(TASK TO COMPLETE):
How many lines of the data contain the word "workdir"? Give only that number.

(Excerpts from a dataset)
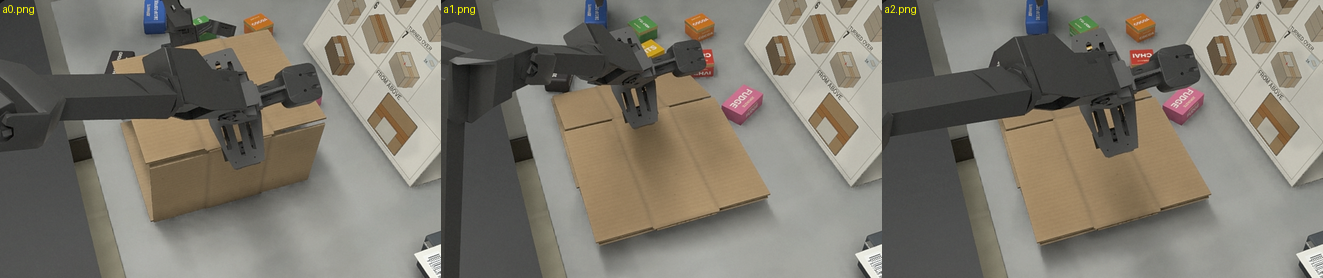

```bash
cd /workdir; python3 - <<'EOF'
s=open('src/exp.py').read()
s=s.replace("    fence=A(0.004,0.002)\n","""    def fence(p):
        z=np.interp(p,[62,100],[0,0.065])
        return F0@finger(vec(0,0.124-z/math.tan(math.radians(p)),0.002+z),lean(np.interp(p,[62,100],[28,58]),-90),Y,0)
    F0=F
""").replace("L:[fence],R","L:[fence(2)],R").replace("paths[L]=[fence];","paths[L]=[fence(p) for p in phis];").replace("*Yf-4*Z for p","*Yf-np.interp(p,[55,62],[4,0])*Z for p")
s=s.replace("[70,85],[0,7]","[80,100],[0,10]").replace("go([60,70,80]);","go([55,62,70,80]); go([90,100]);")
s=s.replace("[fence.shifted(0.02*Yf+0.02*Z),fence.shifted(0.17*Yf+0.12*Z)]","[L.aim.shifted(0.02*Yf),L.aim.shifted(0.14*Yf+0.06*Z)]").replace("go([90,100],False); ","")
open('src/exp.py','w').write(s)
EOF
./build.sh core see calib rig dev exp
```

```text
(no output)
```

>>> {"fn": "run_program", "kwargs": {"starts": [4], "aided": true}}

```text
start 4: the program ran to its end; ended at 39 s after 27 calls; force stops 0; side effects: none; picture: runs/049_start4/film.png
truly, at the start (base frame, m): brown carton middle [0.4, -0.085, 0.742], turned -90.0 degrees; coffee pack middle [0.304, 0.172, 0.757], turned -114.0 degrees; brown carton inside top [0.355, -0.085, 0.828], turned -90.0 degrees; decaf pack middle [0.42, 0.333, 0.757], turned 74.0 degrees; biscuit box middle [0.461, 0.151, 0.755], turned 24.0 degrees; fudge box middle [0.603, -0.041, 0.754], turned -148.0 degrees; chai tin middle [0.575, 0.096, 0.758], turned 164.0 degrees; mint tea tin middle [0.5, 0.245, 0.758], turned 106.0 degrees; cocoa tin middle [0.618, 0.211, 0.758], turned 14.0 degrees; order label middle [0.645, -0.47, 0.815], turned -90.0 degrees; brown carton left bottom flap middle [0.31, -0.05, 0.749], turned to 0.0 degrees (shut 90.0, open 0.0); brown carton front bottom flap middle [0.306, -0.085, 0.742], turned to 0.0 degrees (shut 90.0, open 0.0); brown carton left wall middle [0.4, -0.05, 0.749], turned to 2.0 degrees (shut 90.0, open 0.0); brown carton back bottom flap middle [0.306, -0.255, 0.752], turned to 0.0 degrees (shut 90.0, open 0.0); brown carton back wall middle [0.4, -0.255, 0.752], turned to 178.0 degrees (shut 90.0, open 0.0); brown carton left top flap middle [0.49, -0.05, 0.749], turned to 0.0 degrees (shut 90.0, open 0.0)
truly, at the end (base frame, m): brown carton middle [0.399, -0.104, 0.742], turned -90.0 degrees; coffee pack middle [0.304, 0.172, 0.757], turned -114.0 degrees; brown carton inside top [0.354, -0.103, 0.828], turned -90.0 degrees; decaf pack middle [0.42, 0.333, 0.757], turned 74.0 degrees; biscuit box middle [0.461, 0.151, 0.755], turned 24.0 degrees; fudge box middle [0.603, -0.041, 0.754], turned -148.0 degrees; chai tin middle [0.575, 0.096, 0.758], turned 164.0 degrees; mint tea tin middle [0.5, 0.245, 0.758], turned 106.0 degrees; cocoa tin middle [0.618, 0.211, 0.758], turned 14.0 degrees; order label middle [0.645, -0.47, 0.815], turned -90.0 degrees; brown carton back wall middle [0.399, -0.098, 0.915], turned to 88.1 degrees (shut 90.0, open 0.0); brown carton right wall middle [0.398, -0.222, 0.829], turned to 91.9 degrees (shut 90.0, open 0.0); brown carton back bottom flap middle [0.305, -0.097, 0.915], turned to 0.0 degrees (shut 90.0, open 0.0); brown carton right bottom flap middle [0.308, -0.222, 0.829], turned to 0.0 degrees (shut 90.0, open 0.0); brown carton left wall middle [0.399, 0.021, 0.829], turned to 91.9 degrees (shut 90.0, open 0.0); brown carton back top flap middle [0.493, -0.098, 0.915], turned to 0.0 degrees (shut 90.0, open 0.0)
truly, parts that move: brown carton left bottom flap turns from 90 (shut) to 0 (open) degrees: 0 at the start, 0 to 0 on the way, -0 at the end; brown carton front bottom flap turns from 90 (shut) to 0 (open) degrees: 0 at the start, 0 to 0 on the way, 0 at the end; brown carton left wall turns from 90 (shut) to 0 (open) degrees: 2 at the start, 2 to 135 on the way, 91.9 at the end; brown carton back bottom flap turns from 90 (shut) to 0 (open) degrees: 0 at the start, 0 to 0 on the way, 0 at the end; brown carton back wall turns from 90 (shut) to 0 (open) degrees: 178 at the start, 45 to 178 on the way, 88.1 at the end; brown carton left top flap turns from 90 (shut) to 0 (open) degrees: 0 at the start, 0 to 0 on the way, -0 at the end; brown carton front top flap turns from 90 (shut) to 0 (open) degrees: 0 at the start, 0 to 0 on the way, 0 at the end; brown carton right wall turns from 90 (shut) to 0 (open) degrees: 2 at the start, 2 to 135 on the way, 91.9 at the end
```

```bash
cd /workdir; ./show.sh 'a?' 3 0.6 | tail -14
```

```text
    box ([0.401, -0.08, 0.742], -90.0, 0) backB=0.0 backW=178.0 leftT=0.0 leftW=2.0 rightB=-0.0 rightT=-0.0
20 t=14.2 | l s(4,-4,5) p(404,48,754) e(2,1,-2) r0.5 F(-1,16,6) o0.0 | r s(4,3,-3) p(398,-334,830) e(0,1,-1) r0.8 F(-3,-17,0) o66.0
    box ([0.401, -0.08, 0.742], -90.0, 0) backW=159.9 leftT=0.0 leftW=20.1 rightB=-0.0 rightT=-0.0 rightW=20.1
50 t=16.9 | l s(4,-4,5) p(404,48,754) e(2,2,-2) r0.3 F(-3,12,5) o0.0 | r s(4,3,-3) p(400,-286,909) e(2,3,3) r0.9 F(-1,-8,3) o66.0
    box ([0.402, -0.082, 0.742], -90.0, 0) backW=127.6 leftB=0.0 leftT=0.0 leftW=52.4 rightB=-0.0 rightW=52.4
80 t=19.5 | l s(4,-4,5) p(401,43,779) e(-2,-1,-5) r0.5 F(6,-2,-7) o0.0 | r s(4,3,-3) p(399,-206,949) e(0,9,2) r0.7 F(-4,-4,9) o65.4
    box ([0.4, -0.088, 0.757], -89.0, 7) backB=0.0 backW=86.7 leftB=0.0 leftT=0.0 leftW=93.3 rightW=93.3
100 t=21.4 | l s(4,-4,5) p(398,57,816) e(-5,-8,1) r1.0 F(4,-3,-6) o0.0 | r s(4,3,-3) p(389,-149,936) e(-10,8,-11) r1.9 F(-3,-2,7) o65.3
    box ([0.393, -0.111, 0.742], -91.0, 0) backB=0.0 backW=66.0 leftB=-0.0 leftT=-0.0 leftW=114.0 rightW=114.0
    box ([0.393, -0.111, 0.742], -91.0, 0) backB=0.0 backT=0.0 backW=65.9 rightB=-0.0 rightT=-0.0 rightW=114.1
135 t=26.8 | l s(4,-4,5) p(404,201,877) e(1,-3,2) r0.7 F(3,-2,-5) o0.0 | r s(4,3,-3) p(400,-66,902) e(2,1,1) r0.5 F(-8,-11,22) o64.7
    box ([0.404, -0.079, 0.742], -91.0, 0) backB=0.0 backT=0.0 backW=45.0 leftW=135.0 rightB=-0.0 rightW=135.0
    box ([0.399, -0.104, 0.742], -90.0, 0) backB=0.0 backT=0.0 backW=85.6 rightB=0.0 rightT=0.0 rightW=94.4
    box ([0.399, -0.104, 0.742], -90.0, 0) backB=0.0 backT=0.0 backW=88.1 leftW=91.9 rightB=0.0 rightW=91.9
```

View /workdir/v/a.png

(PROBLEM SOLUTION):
3